Es war einmal ISDN. Wie geht es weiter mit All-IP?

Die Telekom kündigt fleißig die bestehenden Verträge und bietet neue an mit neuen Laufzeiten an. Wie aber geht es jetzt weiter? Sind Medienkonverter für die alte TK-Anlage die beste Lösung? Oder sollte man in eine neue IP-TK-Anlage investieren? Was sind die Vorteile? Rechnet sich eine Investition in eine neue TK-Anlage überhaupt? Oder lässt sich die TK-Anlage umrüsten mit geringen Aufwand und Kosten?
 
ISDN hat zuverlässig in den letzten 20 Jahren unsere Kommunikation bestimmt. Mit All-IP nutzen Sie zukünftig für die Telefonie das gleiche Medium wie für das Internet. Die Umstellungen läuft bereits auf Hochtouren. Es ist nur eine Frage der Zeit, wann Ihr Anschluss dran ist. Handeln Sie bevor es Sie betrifft!
 
Ist Ihre alte TK-Anlage bereits abgeschrieben, sollte man über eine Neuanschaffung einer reinen IP-TK-Anlage ernsthaft nachdenken. Warum? Ältere TK-Anlagen die überhaupt kein IP verstehen, benötigen einen Medienkonverter, der den IP-Datenstrom der SIP-Trunks (das sind die neuen "virtuellen" Anschlüsse in der Vermittlungsstelle) umsetzt in ISDN, das die TK-Anlage versteht. Diese Medienkonverter sind relativ komplex und stellen eine zusätzliche Fehlerquelle dar. Ebenso der Datenstrom.

Beispiel ISDN <-> IP <-> ISDN

Ein Kunde telefoniert mit einem Dienstleister. Beide Unternehmen betreiben eine TK-Anlage mit Medienkonvertrer. Die Telefone sind teils ISDN-, System-, oder Analogtelefone. Wie verläuft der Datenstrom? Das Systemtelefon kommuniziert mit der TK-Anlage per proprietären ISDN. Die TK-Anlage leitet den Datenstrom an den Medienkonverter, der den Datenstrom in IP-Pakete schachtelt und an die Vermittlungsstelle weiterleitet. Beim Empfänger passiert das gleiche, nur umgekehrt. Es wird mehrfach von IP in ISDN übersetzt - hin und her. Dabei gehen Pakete verloren, es treten Verzögerungen auf (metallische Roboterstimme) und die Sprachqualität erinnert an Mobilfunkqualität.
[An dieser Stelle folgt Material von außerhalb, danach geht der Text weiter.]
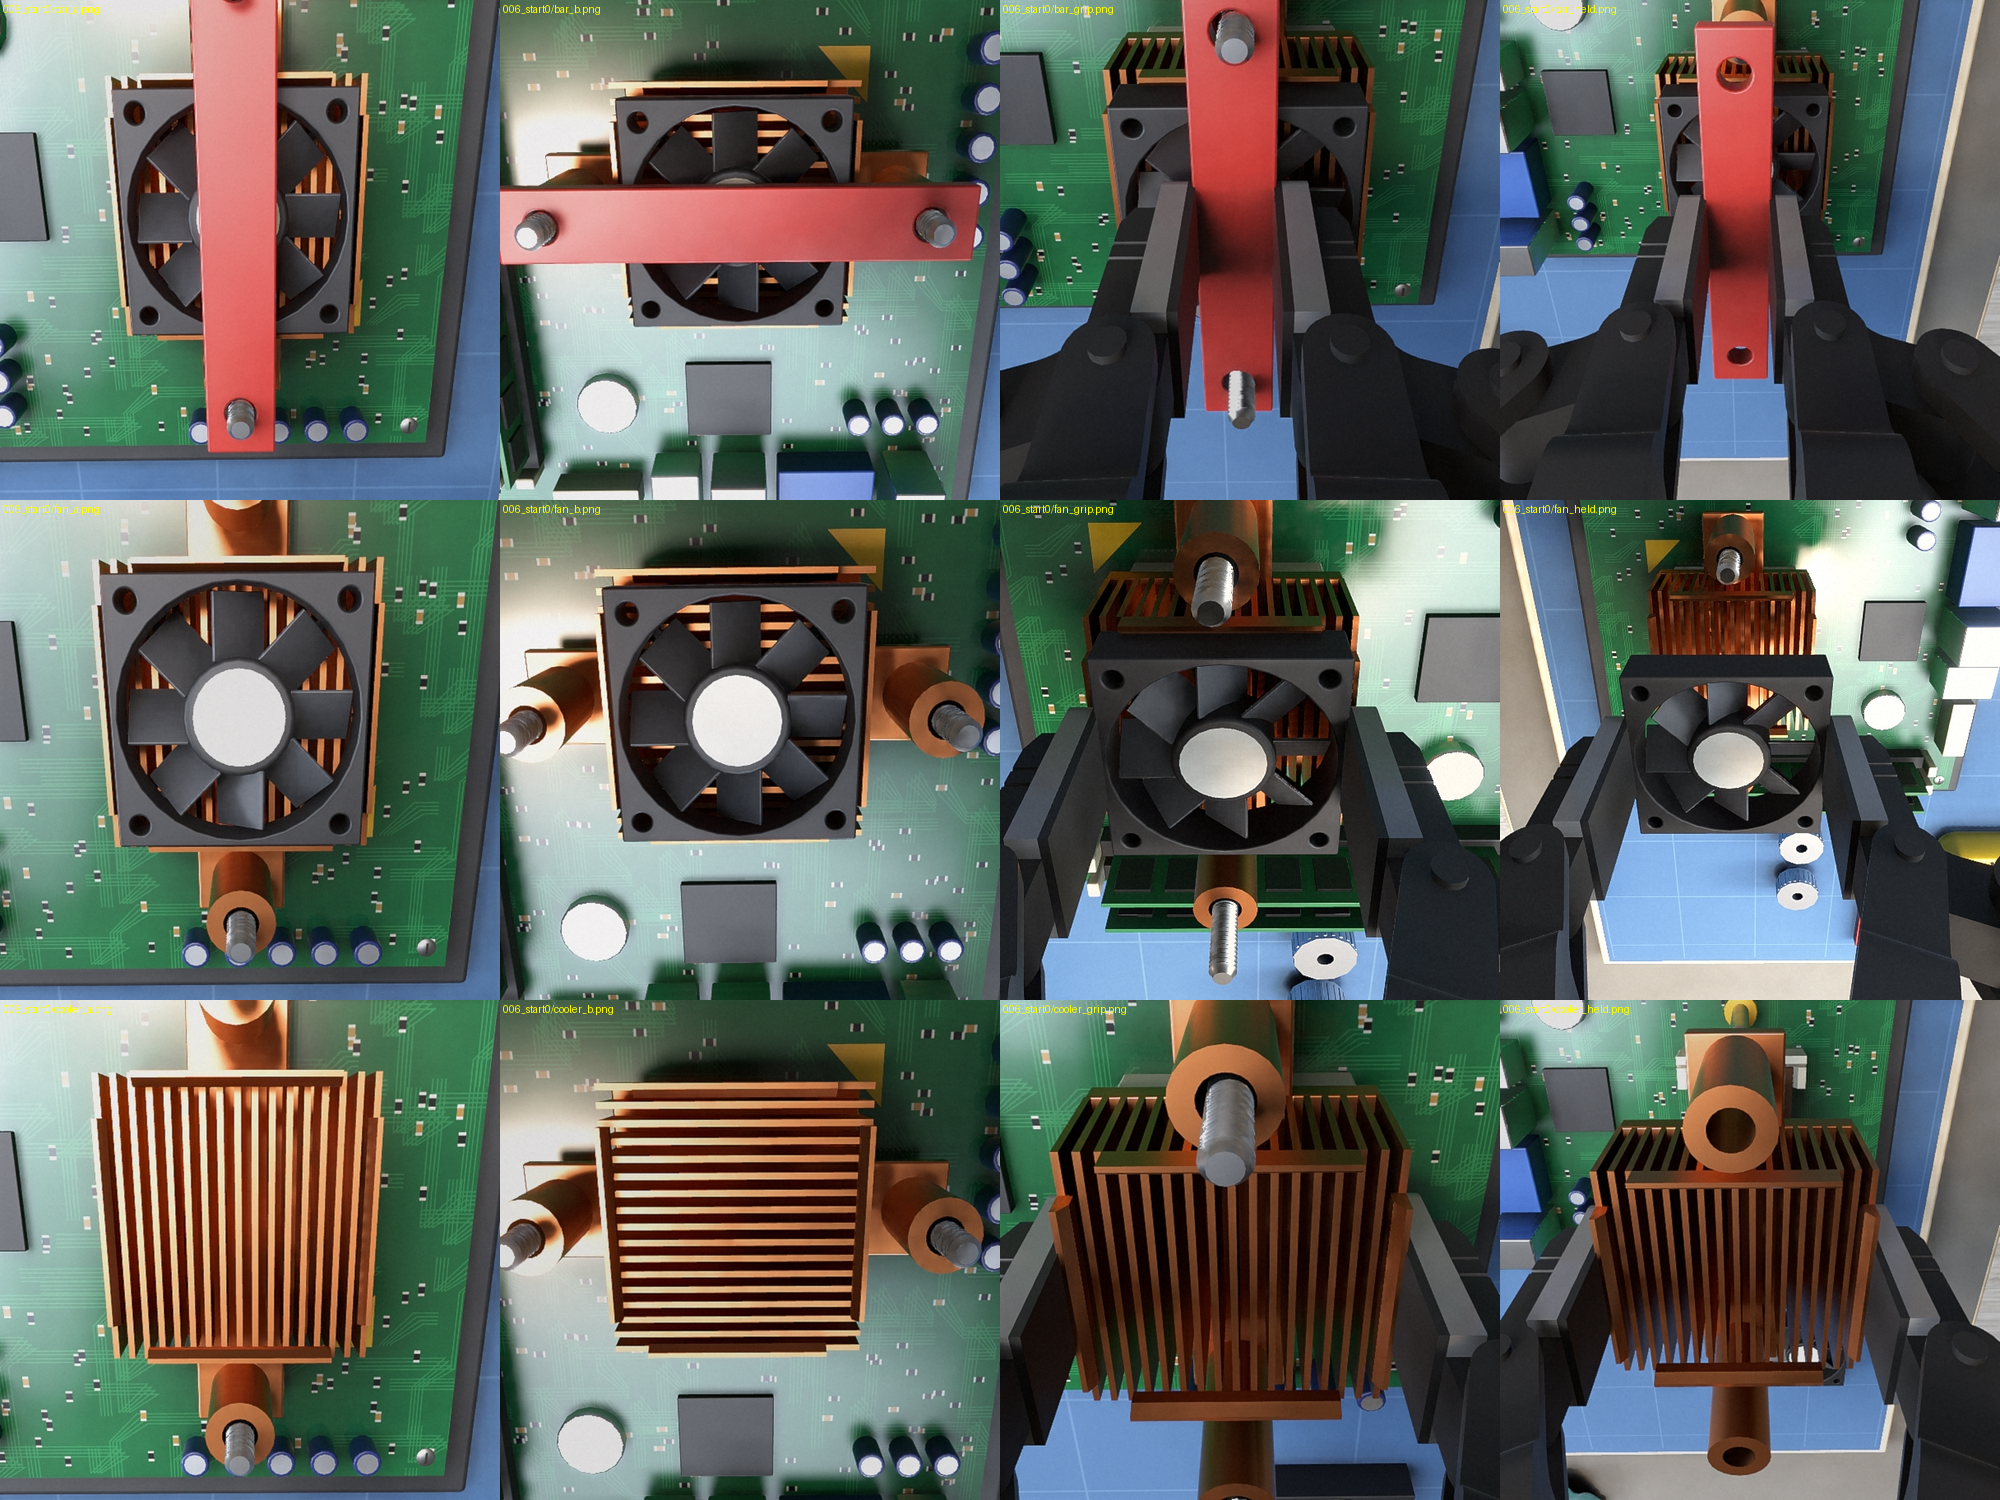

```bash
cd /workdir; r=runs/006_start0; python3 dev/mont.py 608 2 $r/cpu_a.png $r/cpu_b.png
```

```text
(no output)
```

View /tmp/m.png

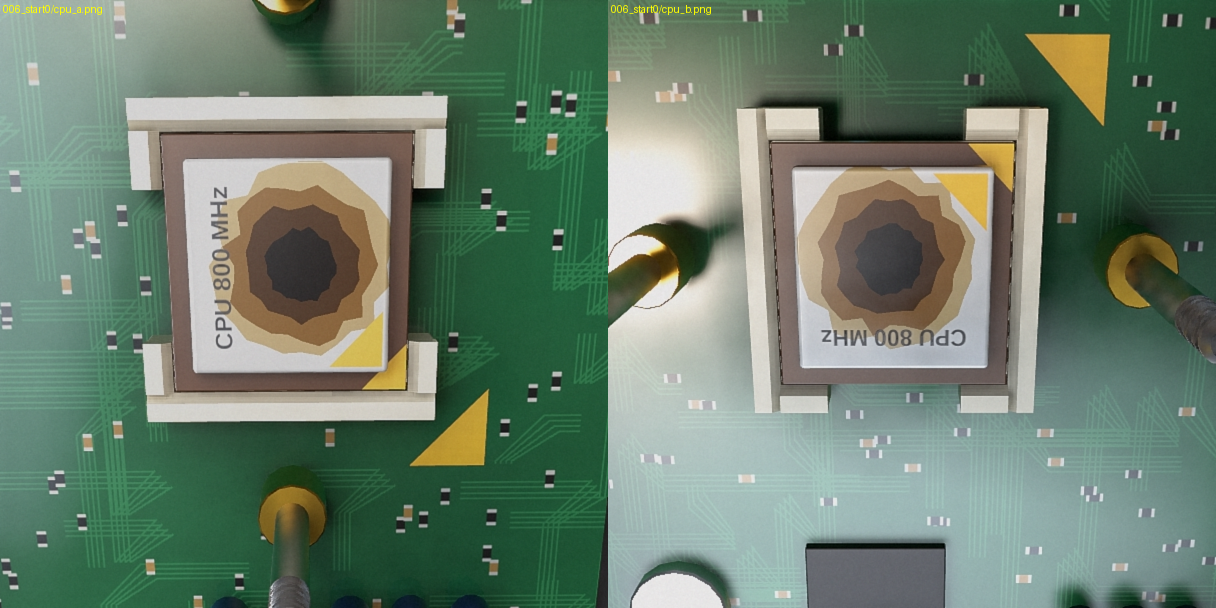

Bei reinem IP ist es anders 

Einfach gesagt benötigt ein IP-Telefon die TK-Anlage eigentlich nur um eine Verbindung zu einem anderen IP-Telefon aufzubauen - oder umgekehrt - anzunehmen. Nachdem die Verbindung etabliert wurde, läuft der RTP-Datenstrom (Das Real-Time Transport Protocol. Ein Protokoll zur kontinuierlichen Übertragung von audiovisuellen Daten) direkt von Telefon zu Telefon. Dabei sind keine Medienkonverter, Vermittlungsstellen oder Tk-Anlagen dazwischen die die Pakete umwandeln müssen. Das Gespräch erfolgt sozusagen von Punkt zu Punkt. Über die Vermittlungsstelle und TK-Anlage erfolgt lediglich die Steuerung des Gespräches.

Aufrüstbare TK-Anlagen

Meistens sind diese TK-Anlagen nicht älter als 3-5 Jahre. Bei diesen Anlagen kann man per Steckkarte die IP-Einheit nachrüsten an dem man ein LAN-Kabel zum Netzabschlussgerät des Providers anschließen kann. Oft bleiben aber die Systemtelefone bestehen. Das Protokoll dieser Systemtelefone ist meistens proprietäres ISDN (S0) oder UP0, also kein IP. Oft gibt es auch noch analoge Telefone und Faxgeräte die per Analog angeschlossen sind. Hier findet dann noch einmal eine Umsetzung von Analog zu ISDN, zu IP statt und Umgekehrt. Der oder die Medienkonverter befinden sich dann aber in der TK-Anlage fest integriert, die auch nicht konfiguriert werden müssen.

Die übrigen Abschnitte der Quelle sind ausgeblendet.